– Мы их дюже попарили, будут помнить. Их бы воротяжкой[8] надоть, чем вот воза прикручиваем!.. Басловите нас, батюшка.

Горкин замахал руками, стал говорить, что он не сподоблен, а самый простой плотник и грешник. Но они не поверили ему и сказали:

– Это ты для простоты укрываешься, а мы знаем.

Тележка выезжает на дорогу. Федя несет сапоги за ушки, останавливается у больного парня, кладет ему в ноги сапоги и говорит:

– Пусть носит за меня, когда исцелится.

Все ахают, говорят, что это уж указание ему такое и парень беспременно исцелится, потому что сапоги эти не простые, а лаковые, не меньше как четвертной билет, – а не пожалел! Старуха плачет и крестится на Федю, причитает:

– Родимый ты мой, касатик-милостивец… хорошую невесту Господь те пошлет…

А он начинает всех оделять баранками и всем кланяется и говорит смиренно:

– Простите меня, грешного… самый я грешный.

И многие тут плакали от радости, и я заплакал. Ищем Домну Панферовну, а она храпит в лопухах, – так ничего и не видала. Горкин ей еще попенял:

– Здорова ты спать, Панферовна… так и царство небесное проспишь. А тут какие чудеса-то были!..

Очень она жалела, всех чудесов-то не видала.


Идем по тропкам к Мытищам. Я гляжу на Федины ноги, какие они белые, и думаю, как же он теперь без сапог-то будет. И Горкин говорит:

– Так, Федя, и пойдешь босо, в розовых? И что это с тобой деется? То щеголем разрядился, а то… Будто и не подходит так… в тройке – и босой! Люди засмеют. Ты бы уж неприглядней как…

– Я теперь, Михайла Панкратыч, уж все скажу… – говорит Федя, опустив глаза. – Лаковые сапоги я нарочно взял – добивать, а новую тройку – тридцать рублей стоила! – дотрепать. Не нужно мне красивое одеяние и всякие радости. А тут и вышло мне указание.

Пришлось стаскивать сапоги, а как увидал болящего, меня в сердце толкнуло: отдай ему! И я отдал, развязался с сапогами. Могу простые купить, а то и тройку продам для нищих или отдам кому. Я с тем, Михайла Панкратыч, и пошел, чтобы не ворочаться. Давно надумал в монастыре остаться, как еще Саня Юрцов в послушники поступил…

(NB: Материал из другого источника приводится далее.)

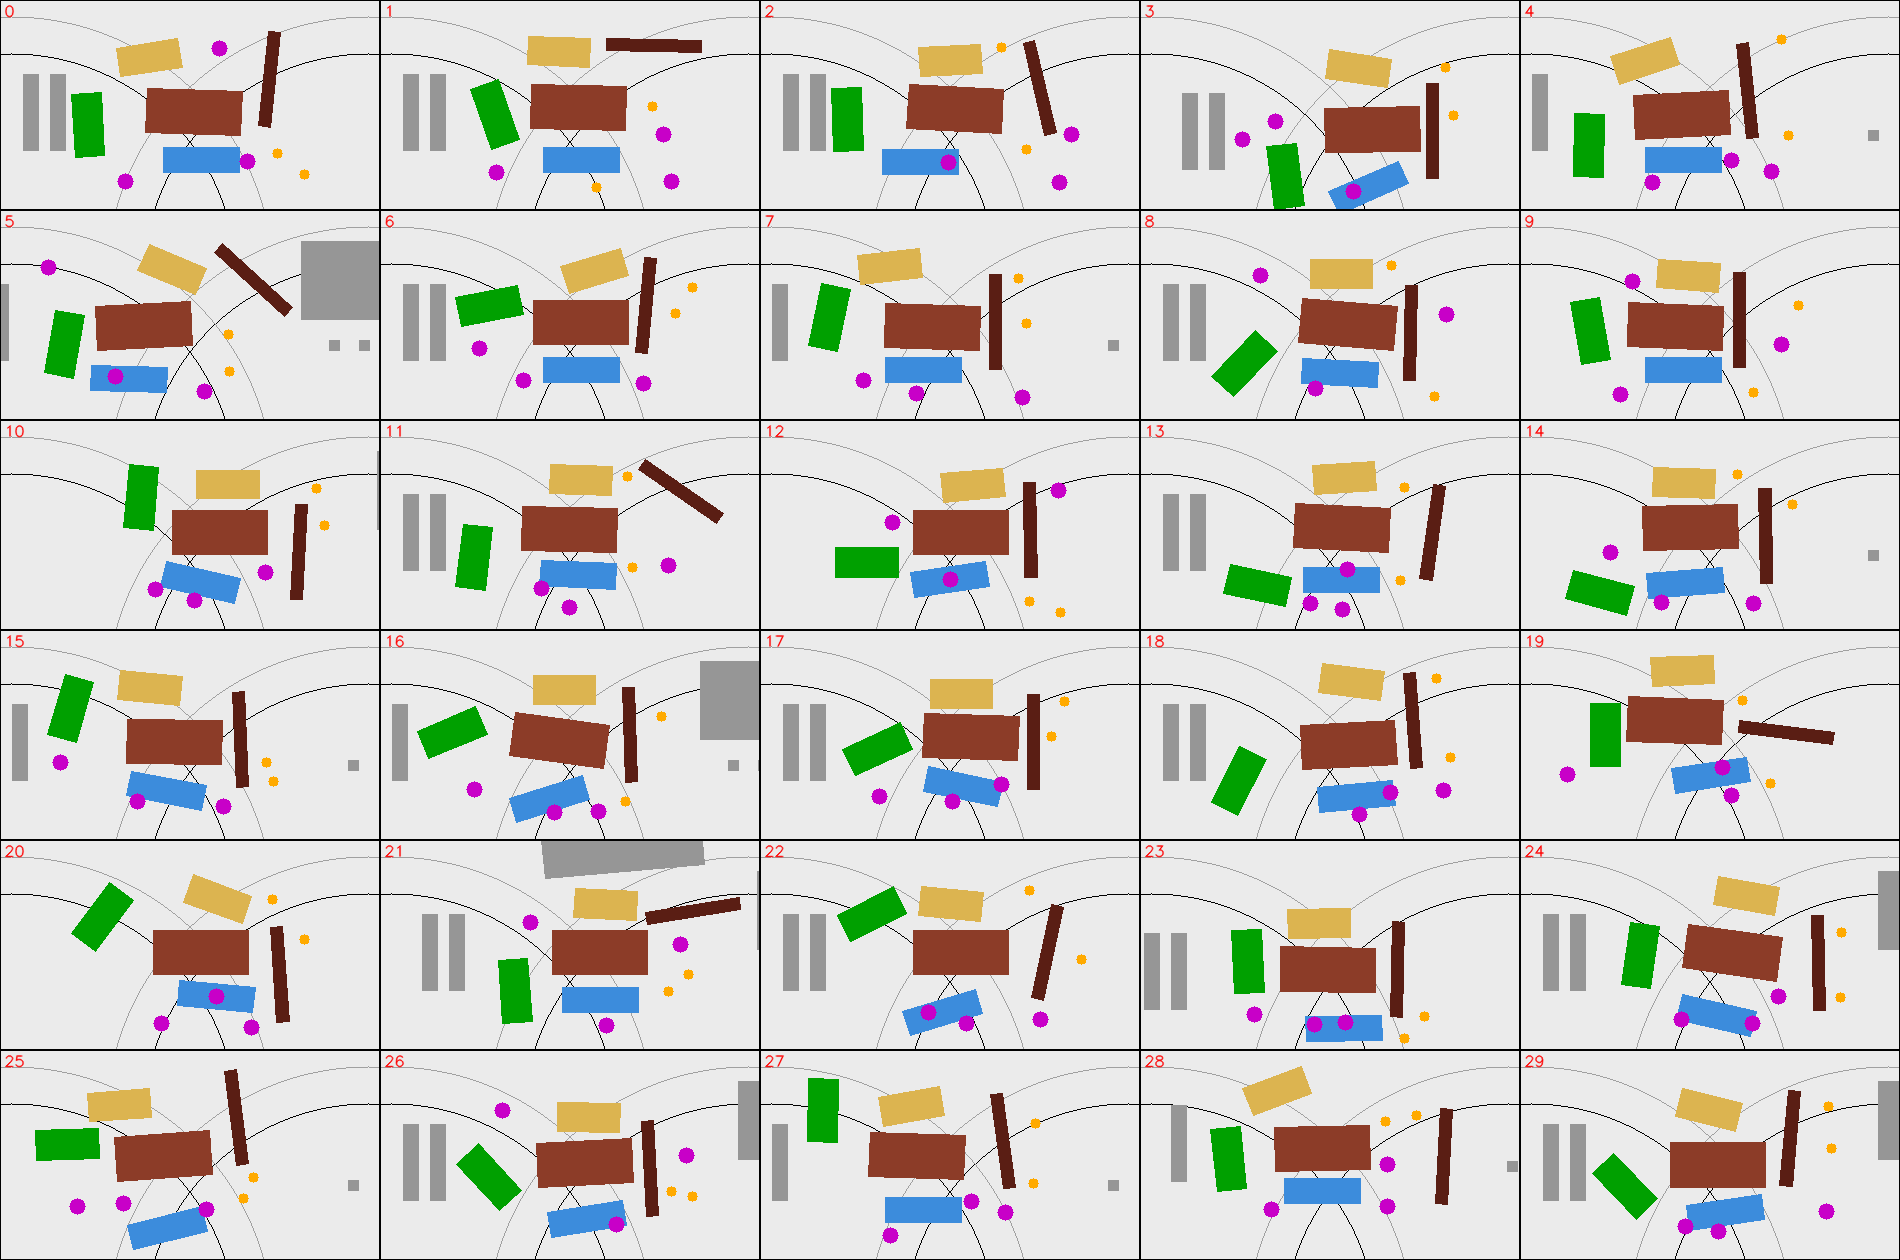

И вдруг подпрыгнул – на сосновую шишечку попал, – от непривычки. Горкин разахался:

– В монасты-ырь?! Да как же так… да меня твой старик загрызет теперь… ты, скажет, смутил его!

– Да нет, я ему письмо напишу, все скажу. По солдатчине льготный я, и у папаши Митя еще останется, да, может, еще и не примут, чего загадывать.

– Да Саня-то заика природный, а ты парень больно кудряв-красовит, – говорит Домна Панферовна, – на соблазн только, в монахи-то! Ну, возьмут тебя в певчие, и будут на тебя глаза пялить… нашу-то сестру взять.

– И горяч ты, Федя, подивился я нонче на тебя… – говорит Горкин. – Ох, подумай-поду-май, дело это не легкое, в монастырь!..

Федя идет задумчиво, на свои ноги смотрит. Пыльные они стали, и Федя уже не прежний будто, а словно его обидели, наказали, – затрапезное на него надели.

– Благословлюсь у старца Варнавы, уж как он скажет. А то, может, в глухие места уйду, к валаамским старцам…

Он сворачивает в канавку у дороги и зовет нас с Анютой:

– Глядите, милые… земляничка-то Божия, первенькая!

Мы подбегаем к нему, и он дает нам по веточке земляничек, красных, розовых и еще неспелых – зеленовато-белых. Мы встряхиваем их тихо, любуемся, как они шуршат, будто позванивают, не можем налюбоваться, и жалко съесть. Как они необыкновенно пахнут! Федя шурхает по траве, босой, и все собирает, собирает и дает нам. У нас уже по пукетику, всех цветов, ягодки так дрожат… Пахнет так сладко, свеже – радостным богомольем пахнет, сосенками, смолой… И до сего дня помню радостные те ягодки, на солнце, – душистые огоньки, живые.